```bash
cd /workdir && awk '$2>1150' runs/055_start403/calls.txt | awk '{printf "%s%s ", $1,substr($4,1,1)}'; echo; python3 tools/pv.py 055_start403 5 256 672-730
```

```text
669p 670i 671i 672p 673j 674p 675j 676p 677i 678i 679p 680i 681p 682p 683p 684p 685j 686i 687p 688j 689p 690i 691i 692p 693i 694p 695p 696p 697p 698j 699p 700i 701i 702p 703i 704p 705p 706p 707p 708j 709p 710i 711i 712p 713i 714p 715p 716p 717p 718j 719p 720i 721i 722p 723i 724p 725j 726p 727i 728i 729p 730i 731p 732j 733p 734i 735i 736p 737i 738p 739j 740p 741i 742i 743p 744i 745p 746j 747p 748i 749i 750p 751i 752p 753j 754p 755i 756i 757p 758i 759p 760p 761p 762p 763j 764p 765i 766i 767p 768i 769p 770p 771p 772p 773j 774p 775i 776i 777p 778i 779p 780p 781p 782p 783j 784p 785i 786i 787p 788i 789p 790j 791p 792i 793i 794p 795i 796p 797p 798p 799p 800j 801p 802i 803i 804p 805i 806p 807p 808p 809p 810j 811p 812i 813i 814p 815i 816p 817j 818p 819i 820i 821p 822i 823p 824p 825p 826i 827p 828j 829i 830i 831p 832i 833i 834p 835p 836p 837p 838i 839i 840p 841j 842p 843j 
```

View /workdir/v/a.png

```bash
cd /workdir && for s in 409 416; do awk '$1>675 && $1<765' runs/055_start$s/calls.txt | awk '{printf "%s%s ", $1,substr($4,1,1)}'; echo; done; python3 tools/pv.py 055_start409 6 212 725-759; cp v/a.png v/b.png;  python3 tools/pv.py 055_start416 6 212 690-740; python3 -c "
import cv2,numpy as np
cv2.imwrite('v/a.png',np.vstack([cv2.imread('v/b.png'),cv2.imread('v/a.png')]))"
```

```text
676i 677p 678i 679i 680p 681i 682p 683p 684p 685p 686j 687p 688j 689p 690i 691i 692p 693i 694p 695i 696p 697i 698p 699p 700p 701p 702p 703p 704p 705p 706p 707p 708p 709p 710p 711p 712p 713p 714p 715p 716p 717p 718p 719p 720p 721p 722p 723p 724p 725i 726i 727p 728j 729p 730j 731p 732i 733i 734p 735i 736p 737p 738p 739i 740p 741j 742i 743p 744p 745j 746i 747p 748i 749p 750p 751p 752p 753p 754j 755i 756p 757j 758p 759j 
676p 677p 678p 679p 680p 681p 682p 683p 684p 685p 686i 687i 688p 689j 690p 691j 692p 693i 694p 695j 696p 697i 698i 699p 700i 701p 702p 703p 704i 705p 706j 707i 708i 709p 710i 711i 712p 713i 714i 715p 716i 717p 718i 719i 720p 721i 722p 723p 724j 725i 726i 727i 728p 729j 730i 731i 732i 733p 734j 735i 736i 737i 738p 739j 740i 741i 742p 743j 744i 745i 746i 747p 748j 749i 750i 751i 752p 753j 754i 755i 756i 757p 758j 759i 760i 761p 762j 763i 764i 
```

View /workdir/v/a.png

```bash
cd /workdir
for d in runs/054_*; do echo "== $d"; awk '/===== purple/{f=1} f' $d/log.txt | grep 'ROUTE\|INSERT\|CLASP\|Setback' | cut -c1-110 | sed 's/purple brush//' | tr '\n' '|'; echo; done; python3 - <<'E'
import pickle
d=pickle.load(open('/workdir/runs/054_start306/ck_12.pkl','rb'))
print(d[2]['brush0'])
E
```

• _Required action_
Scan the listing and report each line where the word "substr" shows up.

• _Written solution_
cd /workdir && awk '$2>1150' runs/055_start403/calls.txt | awk '{printf "%s%s ", $1,substr($4,1,1)}'; echo; python3 tools/pv.py 055_start403 5 256 672-730
cd /workdir && for s in 409 416; do awk '$1>675 && $1<765' runs/055_start$s/calls.txt | awk '{printf "%s%s ", $1,substr($4,1,1)}'; echo; done; python3 tools/pv.py 055_start409 6 212 725-759; cp v/a.png v/b.png;  python3 tools/pv.py 055_start416 6 212 690-740; python3 -c "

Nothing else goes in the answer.